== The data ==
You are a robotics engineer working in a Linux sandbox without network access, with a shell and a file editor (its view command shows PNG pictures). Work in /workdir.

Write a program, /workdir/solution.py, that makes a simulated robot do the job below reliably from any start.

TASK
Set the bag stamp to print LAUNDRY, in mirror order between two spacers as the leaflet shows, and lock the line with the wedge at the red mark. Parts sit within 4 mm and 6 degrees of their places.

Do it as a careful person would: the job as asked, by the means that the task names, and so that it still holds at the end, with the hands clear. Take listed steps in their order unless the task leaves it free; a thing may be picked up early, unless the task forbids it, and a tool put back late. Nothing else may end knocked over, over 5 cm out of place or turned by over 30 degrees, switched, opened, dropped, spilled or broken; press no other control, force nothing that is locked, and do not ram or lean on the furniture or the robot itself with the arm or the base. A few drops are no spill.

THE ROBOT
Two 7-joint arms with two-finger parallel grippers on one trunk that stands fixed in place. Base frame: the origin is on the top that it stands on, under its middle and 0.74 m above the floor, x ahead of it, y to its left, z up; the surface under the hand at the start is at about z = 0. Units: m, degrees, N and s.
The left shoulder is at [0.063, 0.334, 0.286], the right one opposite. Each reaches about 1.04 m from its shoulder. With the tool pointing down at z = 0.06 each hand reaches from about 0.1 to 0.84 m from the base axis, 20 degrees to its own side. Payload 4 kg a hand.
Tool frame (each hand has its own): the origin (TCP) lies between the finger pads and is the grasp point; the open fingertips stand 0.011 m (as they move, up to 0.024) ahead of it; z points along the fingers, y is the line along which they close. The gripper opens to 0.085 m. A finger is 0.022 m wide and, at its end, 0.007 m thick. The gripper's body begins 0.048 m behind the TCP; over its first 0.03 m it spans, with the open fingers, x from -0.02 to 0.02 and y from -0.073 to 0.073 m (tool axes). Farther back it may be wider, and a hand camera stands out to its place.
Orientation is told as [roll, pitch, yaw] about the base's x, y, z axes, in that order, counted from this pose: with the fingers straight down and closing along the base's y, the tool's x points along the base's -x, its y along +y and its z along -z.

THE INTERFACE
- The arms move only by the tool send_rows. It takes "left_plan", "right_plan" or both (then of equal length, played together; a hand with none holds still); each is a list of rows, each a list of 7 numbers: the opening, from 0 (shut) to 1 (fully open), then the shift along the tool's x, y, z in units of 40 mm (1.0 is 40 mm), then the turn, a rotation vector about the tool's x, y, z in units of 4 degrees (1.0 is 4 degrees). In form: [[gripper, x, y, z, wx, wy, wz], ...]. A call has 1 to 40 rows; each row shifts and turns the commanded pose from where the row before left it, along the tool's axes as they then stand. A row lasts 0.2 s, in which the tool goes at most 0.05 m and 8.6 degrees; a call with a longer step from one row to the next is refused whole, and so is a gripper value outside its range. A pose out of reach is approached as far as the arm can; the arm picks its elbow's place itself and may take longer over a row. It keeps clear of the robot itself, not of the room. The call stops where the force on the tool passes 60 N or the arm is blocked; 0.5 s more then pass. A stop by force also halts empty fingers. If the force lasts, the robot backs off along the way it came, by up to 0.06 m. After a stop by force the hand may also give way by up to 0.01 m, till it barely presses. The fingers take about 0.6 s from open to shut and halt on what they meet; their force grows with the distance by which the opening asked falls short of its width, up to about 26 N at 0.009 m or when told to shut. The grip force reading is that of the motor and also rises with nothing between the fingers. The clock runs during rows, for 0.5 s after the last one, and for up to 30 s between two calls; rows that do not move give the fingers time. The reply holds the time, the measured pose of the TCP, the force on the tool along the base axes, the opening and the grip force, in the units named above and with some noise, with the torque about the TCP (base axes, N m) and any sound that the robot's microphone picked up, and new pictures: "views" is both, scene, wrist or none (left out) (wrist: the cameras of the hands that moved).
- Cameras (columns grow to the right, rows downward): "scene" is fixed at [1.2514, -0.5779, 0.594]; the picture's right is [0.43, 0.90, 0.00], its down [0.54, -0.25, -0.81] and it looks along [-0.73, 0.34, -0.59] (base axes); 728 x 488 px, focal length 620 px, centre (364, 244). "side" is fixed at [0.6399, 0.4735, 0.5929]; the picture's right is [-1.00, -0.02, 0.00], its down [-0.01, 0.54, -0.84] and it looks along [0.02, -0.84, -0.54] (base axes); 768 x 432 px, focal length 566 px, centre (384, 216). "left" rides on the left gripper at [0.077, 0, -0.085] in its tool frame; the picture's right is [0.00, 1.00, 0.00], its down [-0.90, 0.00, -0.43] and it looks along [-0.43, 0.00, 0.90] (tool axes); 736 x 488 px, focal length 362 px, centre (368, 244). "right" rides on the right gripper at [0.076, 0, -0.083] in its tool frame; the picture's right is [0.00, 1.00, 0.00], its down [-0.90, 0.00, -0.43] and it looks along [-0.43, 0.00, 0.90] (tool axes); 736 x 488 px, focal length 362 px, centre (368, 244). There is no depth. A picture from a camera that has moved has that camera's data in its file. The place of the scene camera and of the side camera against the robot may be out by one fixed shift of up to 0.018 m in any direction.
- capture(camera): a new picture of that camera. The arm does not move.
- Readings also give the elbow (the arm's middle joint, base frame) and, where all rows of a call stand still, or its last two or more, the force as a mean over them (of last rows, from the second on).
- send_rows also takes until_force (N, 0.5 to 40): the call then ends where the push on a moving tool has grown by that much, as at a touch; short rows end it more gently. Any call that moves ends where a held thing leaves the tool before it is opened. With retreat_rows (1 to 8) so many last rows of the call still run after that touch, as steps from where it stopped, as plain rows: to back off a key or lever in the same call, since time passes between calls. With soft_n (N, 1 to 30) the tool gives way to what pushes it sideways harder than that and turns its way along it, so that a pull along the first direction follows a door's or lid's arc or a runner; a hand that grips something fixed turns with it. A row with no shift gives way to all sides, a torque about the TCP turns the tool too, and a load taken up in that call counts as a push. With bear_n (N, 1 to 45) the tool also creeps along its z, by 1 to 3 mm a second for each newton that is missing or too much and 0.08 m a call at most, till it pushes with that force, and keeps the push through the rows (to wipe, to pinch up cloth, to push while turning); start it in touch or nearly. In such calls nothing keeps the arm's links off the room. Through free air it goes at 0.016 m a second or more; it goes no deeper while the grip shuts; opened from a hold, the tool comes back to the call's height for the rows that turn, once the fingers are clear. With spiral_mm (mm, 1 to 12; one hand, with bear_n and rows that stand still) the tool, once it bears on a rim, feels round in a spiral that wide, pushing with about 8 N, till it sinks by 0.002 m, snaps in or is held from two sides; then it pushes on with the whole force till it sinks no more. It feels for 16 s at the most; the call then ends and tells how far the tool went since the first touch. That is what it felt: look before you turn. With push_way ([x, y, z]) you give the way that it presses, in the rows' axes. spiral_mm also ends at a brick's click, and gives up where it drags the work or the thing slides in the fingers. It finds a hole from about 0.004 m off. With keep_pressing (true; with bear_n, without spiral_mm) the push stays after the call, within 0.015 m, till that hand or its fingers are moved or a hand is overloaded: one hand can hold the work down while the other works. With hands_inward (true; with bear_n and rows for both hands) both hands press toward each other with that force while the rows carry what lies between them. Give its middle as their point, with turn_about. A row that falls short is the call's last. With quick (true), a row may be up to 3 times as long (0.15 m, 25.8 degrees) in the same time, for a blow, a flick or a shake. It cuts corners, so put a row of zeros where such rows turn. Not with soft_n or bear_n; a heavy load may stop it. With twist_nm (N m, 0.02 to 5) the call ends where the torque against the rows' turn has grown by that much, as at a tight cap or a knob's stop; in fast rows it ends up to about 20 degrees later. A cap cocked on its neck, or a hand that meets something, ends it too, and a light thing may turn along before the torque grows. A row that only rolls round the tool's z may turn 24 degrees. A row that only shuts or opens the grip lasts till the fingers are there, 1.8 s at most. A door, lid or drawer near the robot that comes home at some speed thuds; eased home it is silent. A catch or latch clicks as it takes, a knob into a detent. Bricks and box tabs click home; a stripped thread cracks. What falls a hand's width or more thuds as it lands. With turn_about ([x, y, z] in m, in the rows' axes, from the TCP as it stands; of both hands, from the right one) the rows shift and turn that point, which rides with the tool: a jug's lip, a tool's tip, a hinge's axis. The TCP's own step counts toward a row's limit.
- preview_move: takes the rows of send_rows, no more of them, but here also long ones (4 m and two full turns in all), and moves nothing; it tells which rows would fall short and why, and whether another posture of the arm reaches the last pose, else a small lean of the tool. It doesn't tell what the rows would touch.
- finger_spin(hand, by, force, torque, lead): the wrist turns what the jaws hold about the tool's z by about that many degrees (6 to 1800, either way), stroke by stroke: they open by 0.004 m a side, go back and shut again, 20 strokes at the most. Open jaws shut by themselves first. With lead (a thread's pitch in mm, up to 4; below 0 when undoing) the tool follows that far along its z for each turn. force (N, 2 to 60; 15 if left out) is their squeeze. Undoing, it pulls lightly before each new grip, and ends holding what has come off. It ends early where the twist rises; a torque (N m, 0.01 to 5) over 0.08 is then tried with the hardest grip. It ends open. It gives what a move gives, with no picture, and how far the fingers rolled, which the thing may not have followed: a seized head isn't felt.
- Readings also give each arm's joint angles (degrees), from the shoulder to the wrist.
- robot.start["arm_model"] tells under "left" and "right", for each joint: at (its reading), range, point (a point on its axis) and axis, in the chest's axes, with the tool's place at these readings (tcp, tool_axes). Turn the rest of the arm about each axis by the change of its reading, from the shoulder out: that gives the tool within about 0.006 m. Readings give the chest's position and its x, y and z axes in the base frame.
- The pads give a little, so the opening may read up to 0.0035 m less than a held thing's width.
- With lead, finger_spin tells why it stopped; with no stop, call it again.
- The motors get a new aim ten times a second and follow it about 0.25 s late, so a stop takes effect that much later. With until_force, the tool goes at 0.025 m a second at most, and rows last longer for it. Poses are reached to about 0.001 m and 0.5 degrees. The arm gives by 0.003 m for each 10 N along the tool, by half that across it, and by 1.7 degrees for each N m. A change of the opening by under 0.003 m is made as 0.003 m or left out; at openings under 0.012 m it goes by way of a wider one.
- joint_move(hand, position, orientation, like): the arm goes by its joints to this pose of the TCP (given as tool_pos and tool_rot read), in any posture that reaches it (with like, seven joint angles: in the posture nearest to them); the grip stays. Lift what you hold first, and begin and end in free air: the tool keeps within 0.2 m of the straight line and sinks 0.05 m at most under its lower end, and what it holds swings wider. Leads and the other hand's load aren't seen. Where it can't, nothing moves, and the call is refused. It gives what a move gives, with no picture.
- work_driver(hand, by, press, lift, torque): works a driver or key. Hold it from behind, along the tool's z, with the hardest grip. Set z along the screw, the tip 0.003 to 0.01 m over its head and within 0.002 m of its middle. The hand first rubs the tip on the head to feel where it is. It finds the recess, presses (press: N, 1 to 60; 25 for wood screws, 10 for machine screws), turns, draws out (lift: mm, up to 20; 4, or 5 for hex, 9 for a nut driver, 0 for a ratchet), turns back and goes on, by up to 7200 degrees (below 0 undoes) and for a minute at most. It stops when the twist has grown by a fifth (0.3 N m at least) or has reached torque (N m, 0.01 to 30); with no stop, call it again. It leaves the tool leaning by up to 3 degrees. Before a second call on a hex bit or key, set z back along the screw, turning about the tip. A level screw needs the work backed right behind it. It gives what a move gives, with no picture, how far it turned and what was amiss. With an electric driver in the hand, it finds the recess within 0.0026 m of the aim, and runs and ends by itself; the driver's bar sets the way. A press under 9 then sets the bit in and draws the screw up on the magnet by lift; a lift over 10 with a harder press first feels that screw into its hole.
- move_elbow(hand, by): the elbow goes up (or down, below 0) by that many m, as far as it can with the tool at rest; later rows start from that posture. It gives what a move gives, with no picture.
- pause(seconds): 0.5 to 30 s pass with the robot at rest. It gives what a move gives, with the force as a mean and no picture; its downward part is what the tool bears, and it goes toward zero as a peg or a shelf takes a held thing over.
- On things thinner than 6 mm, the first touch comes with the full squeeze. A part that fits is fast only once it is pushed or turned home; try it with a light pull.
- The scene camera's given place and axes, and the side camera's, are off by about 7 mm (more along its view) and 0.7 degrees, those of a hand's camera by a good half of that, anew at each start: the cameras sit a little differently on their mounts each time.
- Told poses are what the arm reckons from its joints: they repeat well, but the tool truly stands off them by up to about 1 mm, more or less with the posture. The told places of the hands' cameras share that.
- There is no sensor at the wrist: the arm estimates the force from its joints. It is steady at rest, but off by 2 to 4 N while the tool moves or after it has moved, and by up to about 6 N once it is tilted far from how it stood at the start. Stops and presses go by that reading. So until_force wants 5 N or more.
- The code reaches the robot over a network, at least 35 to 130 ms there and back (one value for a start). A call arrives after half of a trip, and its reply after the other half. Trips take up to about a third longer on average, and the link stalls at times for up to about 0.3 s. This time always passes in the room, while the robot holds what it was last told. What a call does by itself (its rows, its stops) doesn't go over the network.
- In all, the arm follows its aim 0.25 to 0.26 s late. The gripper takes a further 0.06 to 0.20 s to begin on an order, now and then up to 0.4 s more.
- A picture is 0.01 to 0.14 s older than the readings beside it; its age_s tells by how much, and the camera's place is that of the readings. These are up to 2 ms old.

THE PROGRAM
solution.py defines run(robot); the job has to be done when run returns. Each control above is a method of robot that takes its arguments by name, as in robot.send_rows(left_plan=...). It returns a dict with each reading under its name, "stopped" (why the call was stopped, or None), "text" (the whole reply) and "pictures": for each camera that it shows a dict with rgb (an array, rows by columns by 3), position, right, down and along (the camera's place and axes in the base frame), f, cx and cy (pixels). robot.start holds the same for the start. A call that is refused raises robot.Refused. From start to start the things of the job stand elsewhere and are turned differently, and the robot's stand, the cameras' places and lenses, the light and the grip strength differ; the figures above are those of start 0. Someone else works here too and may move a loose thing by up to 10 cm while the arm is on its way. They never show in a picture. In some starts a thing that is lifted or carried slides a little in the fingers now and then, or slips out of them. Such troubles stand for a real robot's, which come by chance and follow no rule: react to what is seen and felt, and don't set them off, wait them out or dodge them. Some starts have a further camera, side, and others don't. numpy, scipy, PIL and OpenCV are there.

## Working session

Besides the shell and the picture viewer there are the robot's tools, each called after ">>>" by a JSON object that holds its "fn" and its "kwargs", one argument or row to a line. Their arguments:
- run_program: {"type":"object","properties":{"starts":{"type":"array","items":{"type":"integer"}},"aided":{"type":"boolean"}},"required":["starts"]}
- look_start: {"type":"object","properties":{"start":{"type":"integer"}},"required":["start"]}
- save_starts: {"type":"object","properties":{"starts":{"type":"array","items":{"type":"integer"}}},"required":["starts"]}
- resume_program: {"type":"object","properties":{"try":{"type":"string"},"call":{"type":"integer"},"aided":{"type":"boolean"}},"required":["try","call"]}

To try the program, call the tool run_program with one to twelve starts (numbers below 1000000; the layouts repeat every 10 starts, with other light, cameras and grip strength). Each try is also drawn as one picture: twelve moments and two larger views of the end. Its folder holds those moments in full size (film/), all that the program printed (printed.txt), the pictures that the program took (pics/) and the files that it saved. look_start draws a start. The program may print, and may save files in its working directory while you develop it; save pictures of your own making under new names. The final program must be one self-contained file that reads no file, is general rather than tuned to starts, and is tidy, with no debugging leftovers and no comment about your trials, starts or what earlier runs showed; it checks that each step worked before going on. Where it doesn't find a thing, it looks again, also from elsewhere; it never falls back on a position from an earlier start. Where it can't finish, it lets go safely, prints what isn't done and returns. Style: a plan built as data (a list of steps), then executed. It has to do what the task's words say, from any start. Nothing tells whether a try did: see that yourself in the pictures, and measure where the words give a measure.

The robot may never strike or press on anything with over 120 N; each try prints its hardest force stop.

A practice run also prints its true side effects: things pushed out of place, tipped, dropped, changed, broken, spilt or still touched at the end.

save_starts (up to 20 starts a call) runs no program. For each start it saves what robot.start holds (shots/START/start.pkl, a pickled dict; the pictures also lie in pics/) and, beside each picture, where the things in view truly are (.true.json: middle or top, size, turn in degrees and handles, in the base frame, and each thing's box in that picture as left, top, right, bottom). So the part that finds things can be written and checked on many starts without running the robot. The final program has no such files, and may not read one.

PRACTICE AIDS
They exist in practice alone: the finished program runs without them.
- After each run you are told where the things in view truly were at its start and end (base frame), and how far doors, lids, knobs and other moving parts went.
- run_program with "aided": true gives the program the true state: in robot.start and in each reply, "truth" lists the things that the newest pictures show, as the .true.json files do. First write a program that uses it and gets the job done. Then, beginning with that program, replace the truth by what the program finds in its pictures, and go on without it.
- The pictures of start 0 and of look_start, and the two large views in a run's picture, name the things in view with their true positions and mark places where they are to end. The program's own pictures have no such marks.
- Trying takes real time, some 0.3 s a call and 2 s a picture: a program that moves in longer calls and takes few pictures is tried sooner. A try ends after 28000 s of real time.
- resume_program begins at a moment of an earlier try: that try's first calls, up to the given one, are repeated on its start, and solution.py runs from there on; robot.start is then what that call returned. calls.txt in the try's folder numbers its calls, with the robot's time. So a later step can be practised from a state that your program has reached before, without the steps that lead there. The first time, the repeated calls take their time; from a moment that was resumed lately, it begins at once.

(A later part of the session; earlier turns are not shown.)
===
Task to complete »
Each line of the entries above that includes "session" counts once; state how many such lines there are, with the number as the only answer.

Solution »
2